Se era difficile immaginare un’Inter senza Moratti, era del tutto impossibile, una volta arrivato il nuovo proprietario dall’Indonesia, immaginarlo a lungo nel ruolo di presidente onorario, lui il patron del triplete, primo tifoso nerazzurro, ridotto a ricoprire una carica non operativa, un po’ da Rotary e tanto da pensionato. L’altro giorno all’assemblea di bilancio che ratificava ancora un buco di esercizio di 103 milioni era confuso tra i soci in platea, come fosse un qualsiasi piccolo azionista.
Non ha fatto alcun intervento, in silenzio ha ascoltato le parole di Mikael Bolingbroke, il nuovo amministratore delegato dell’era Thohir, che erano un atto di accusa nemmeno troppo velato alla precedente gestione. Moratti, del resto, non poteva più fare all’Inter quello che Enrico Cuccia fece in Mediobanca o Gianni Agnelli in Fiat, presidenti onorari per ragioni anagrafiche e obblighi statutari, comunque sempre indiscussi numeri uno della filiera del comando.
Da quasi un anno all’Inter tutto è cambiato, tranne gli scadenti risultati sul campo: c’è un nuovo azionista di maggioranza che sta di mese in mese rivedendo molte scelte dell’era morattiana, scelte fatte all’insegna del cuore prima che dei conti e del fair play finanziario, spesso paternalistiche e da tifoso più che imprenditoriali.
Fino all’irripetibile 2010 è stato così in casa Inter. Poi qualcosa si è cominciato a incrinare. Un po’ per le delusioni sportive dopo anni di grandi fasti, molto per i debiti e le perdite che stavano crescendo a dismisura, Moratti, anche pressato da una parte della famiglia rappresentata dal fratello Gianmarco, sempre più preoccupata per il calo dei profitti petroliferi della Saras e perciò meno disposta ai continui sperperi del pallone, aveva deciso – anche se a malincuore – di vendere la sua Inter a Eric Thohir.
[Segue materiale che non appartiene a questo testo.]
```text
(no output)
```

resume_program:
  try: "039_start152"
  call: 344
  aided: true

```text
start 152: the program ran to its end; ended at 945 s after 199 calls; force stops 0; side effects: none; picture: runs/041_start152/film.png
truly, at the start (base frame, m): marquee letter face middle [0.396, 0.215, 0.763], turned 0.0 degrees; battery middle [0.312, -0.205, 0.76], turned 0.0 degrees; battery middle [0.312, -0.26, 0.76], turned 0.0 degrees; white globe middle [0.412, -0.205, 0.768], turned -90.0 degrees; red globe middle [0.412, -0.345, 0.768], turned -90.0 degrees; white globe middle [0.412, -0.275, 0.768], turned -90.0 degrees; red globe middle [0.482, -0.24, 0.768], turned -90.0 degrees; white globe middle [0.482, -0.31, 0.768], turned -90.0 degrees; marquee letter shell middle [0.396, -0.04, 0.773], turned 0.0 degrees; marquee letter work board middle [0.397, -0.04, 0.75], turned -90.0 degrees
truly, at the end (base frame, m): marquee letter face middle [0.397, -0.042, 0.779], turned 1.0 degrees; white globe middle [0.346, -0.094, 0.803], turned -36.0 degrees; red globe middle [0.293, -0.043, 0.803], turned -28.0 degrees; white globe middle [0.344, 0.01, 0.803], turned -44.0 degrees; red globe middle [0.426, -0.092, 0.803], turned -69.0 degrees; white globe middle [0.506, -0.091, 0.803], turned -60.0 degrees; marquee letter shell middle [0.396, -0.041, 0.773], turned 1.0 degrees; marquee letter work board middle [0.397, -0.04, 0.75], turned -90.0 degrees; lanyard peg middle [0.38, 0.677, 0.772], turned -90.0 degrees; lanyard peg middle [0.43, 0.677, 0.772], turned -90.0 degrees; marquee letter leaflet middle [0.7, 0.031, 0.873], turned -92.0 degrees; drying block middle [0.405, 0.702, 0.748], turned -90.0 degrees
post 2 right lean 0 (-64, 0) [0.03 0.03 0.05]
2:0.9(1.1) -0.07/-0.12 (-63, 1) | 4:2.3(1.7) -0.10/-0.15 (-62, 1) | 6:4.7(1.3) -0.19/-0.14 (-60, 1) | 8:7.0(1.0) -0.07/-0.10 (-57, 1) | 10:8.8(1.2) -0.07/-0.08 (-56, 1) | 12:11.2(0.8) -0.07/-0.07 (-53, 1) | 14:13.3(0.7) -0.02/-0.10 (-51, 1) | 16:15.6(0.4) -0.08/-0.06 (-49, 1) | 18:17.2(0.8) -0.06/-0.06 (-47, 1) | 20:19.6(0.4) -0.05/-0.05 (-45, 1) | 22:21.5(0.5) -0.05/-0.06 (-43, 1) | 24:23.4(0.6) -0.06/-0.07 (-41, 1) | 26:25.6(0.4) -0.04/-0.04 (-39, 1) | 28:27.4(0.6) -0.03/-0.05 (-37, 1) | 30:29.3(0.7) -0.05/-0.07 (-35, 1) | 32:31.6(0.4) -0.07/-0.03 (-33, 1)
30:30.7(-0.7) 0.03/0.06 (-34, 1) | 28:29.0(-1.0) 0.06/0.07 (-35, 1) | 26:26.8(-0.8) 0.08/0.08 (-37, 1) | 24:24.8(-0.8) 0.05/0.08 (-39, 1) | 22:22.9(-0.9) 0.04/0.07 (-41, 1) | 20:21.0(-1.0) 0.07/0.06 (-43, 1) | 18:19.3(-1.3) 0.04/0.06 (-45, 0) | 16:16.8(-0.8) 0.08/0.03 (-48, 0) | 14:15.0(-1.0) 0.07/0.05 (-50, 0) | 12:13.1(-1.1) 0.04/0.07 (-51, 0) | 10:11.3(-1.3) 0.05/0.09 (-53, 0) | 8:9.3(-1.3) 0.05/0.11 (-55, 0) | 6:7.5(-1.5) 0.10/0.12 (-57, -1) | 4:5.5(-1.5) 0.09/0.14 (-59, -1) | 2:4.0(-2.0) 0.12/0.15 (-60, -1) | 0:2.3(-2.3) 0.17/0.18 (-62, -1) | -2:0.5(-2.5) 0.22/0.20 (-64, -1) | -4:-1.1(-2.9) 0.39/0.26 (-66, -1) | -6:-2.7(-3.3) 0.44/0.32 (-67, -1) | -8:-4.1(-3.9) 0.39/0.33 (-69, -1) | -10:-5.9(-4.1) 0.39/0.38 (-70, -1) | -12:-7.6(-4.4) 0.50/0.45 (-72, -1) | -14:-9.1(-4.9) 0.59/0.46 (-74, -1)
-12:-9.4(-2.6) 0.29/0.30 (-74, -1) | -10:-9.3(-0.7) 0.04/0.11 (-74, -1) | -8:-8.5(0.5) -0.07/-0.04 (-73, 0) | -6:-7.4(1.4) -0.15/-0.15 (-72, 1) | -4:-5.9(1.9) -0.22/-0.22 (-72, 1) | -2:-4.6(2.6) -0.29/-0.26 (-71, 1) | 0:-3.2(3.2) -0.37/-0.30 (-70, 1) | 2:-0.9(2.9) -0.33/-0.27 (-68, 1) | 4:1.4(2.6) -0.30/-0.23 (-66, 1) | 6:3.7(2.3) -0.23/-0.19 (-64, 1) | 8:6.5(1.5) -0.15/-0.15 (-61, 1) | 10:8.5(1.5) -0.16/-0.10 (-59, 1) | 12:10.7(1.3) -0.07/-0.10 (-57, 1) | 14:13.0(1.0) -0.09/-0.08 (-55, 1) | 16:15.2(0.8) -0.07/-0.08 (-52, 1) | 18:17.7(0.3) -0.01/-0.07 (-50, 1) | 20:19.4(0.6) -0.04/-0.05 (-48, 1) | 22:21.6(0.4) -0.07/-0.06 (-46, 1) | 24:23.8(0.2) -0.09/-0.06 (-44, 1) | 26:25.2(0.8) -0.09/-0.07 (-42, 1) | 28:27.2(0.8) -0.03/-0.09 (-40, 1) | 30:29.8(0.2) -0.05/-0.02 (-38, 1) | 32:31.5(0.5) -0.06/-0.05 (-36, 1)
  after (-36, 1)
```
Si era nel novembre dell’anno scorso.
Thohir gli aveva offerto la presidenza onoraria ma ci è voluto davvero poco perché Moratti capisse di essere diventato nel mondo Inter una sorta di papa Ratzinger in Vaticano dopo l’avvento di Papa Bergoglio. Il padrone era ormai Thohir, che nel frattempo stava intensificando i suoi raid milanesi, spesso conditi da mortificanti esibizioni della squadra. Moratti ogni tanto si faceva vedere allo stadio ma da tempo aveva cessato di parlare con i media. Dopo mesi di silenzio gli è venuta voglia di dire la sua dopo Inter-Napoli di domenica scorsa, una partita riacciuffata in extremis dai nerazzurri che hanno evitato la terza sconfitta consecutiva.
A una domanda su Mazzarri, l’allenatore da lui voluto l’anno scorso prima di avviare le trattative con Thohir, Moratti si è lasciato andare a una risposta che aveva tutta l’aria di condanna: “E’ un uomo capace ma nel calcio contano i risultati!” E di risultati Mazzarri, sempre più indigesto agli occhi del popolo nerazzurro, finora ne ha ottenuti davvero pochi.
Ma Thohir, tycoon dal braccino un po’ corto, anche per non pagare un secondo allenatore, gli ha finora confermato la fiducia. Più che sufficiente al mister di San Vincenzo per rimandare al mittente le poco velate critiche dell’ex patron nerazzurro con un “non perdo tempo a rispondere…”. Un gesto di baldanza che dà l’esatta dimensione di cosa ormai contasse Moratti nell’Inter di Thohir. E il presidente del triplete e dei cinque scudetti consecutivi ne ha preso atto affidando a un comunicato formale l’addio definitivo alla sua squadra. “Nei prossimi giorni capirete il perché..”, è stata l’unica frase sibillina uscita dalla bocca dell’ex presidente.
Una frase che maschera l’amarezza del gesto ma anche fa intravedere divergenze di fondo ormai insanabili nella gestione della società di cui Moratti detiene ancora un 30%.
Una storia d’amore durata un ventennio che si interrompe, un distacco epocale dalla “beneamata” e definitivo dalla gestione Thohir sottolineato anche dalle dimissioni di tutti i morattiani rimasti nel consiglio, a partire dal figlio di Massimo, Angelomario fino a Rinaldo Ghelfi e Alberto Manzonetto.